Despite our faith being centered on the new, I personally sometimes find it very difficult to do new things. Take, for example, the beginning of the school year. I cried the day I took my daughter to kindergarten. It felt too scary and too new. This week I took her to the first day of 11th grade, the whole while telling her I was going to send her back to kindergarten because I wasn’t ready for this. But Kinder? I had made it through once, I know I could make it through again! I’m sure many of you can resonate with the hesitancy, fear, or even panic that arises when something new and unfamiliar comes your way. The Israelites did when they fled slavery in Egypt, they even complained to Moses about missing the food.

 

The Covid-19 pandemic took a lot of things from us.

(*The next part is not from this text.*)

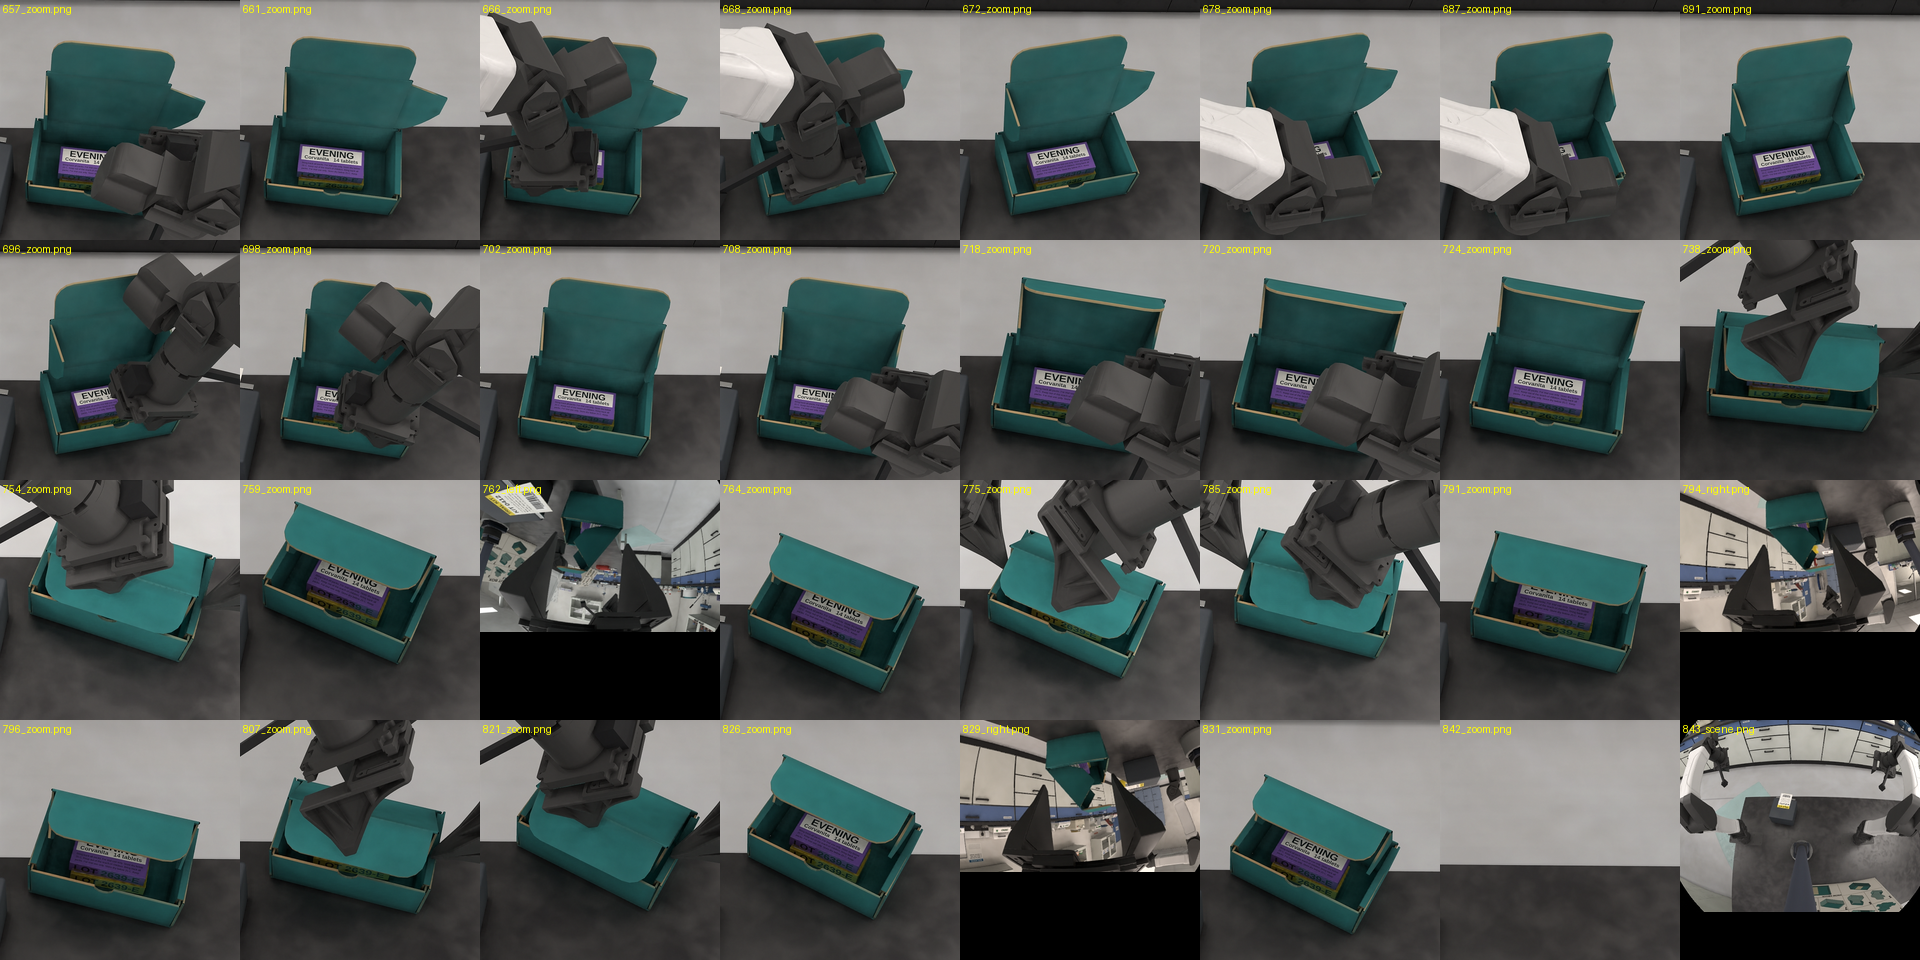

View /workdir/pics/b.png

As I get to know you all, I hear quite often something along the lines of “well, before Covid we….” Both programs and people have been lost and you miss them. But Covid didn’t give us much of a choice, it took the old world from us and has left us facing a new future that we still can’t clearly see.

 

But, we are the people of the promise that one day the new will come and all will be well, we do not need to live in fear of newness. As we run the race set before us, both in our individual Christian faith and in our community faith, let us breathe deeply of Christ’s own faith, who faced the new for us and broke open the future so that the eschaton could come. What will happen in the future? All we can do is make educated guesses based on the past. What will happen in the eschaton? According to Scripture, God will be all in all and we will be made new.

 

God grant us courage to be open to whatever new things you have for our lives and our community.